À la fin de 1916, la vie de Rix Nicholas semblait s’améliorer quand elle rencontra, et épousa peu de temps après, son compatriote australien, le Major George Matson Nicholas, DSO. Il avait été basé au camp militaire d’Étaples, et après avoir vu les peintures qu’Hilda Rix avait laissées dans son studio, il l’a retrouvée en Angleterre et une histoire d’amour s’en est ensuivie. Sa joie de trouver l’amour est palpable dans une lettre qu’elle lui a écrite quelques semaines plus tard :

Mon cher, je t’aime tellement… Tu es en danger et je suis loin. Oh, cette guerre effroyable. Cher époux, sois courageux et splendide et toujours au meilleur de toi-même, mais ne sois pas imprudent. J’ai besoin de toi et je t’aime profondément.

Tragiquement, le major Nicholas a été tué avant que la lettre ne puisse lui être remise.

La grande perte subie par Rix Nicholas en temps de guerre a vraiment façonné son art et ses peintures de 1917 ont exprimé la profondeur de son désespoir. Bien que motivées par sa propre expérience personnelle, ces peintures représentaient la souffrance de toutes les veuves de guerre. À l’époque, l’art avait tendance à se concentrer sur les héros de guerre et les sacrifices et il était inhabituel de trouver des expressions fortes de l’impact de la mort.

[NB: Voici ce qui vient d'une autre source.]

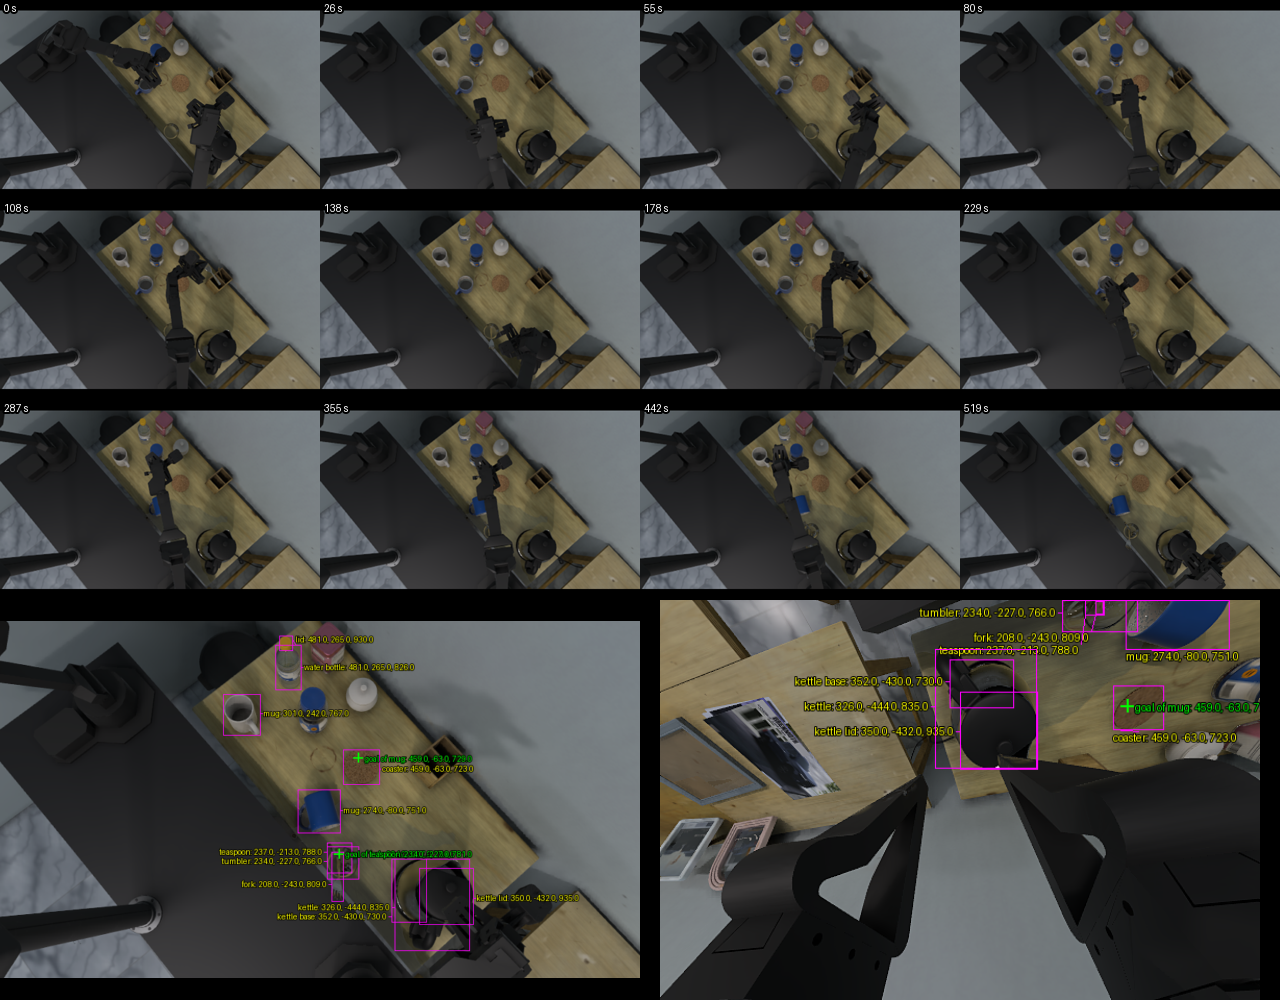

L’une des œuvres les plus célèbres de Rix Nicholas est « A mother in France », le portrait de sa voisine en France dont le fils avait été tué dans l’une des premières batailles de la Première Guerre mondiale. Le tableau est rapidement devenu un symbole de la souffrance de toutes les mères qui avaient perdu leurs fils à la guerre.

À partir de la fin de 1917, Rix Nicholas entama une série de portraits qui célèbrent les qualités et les engagements des mineurs australiens. Elle commença par peindre son défunt mari et ses frères, mais la série est devenue un grand projet une fois de retour en Australie. Elle avait reçu une réponse très positive à ces travaux, en particulier de la part des soldats de retour qui avaient apprécié sa reconnaissance de leur service et de leur sacrifice.

Rix Nicholas avait réalisé son rêve d’exporter les œuvres d’art australiennes en Europe. En 1925, elle devint la première femme artiste australienne à présenter une exposition solo à Paris. Après son retour en Australie, elle se remaria et commença à peindre dans un studio dans sa propriété rurale dans le sud de la Nouvelle-Galles du Sud. Rix Nicholas avait continué à peindre et à exposer jusqu’aux années 1950, quand sa vue a décliné. Elle est décédée à l’âge de 77 ans, en 1961.

En 2015, le Mémorial australien de la guerre a enrichi sa collection en achetant neuf portraits de Rix Nicholas.

'Un homme' peint par Hilda Rix Nicholas, 1921 (AWM ART19613)
'Pro Humanitate' par Hilda Rix Nicholas, 1917
«Tenez-vous à l'aise» par Hilda Rix Nicholas, 1920 (AWM ART96042)
Rix Nicholas a dessiné ce portrait de son nouveau mari, le major George Matson Nicholas, deux jours après leur mariage, le 9 octobre 1916 (AWM ART96807).

Au début de 1919, Evelyn Chapman, peintre née à Sydney, accompagna son père, membre de la Commission des sépultures de guerre de la Nouvelle-Zélande, en France, en visite à la Somme où de nombreux soldats australiens et néo-zélandais avaient perdu la vie. Choquée par la destruction dont elle a été témoin dans les villages et les villes, Chapman installa son chevalet et commença à peindre les bâtiments et les paysages en ruine, dévastés par des années de bombardements ininterrompus. Elle a été la première femme australienne à visiter les champs de bataille.

En dépit de la désolation, Chapman a su imprégner son travail d’un sentiment d’optimisme et d’une touche de couleur, montrant des plantes et des fleurs qui poussent parmi les ruines.

'Intérieur d'une église en ruine, France' peint par Evelyn Chapman, 1919 (AWM ART19586).
'Église en ruine avec des coquelicots, Villers-Bretonneux' par Evelyn Chapman, 1919

En 1920 et 1921, elle exposa au Salon des Beaux-Arts, à Paris, et arrêta de peindre après son mariage avec le Dr George Thalben-Ball en 1925 ; cependant, elle a continué à soutenir l’éducation artistique et la pratique ; et a transmis son amour pour l’art à sa fille.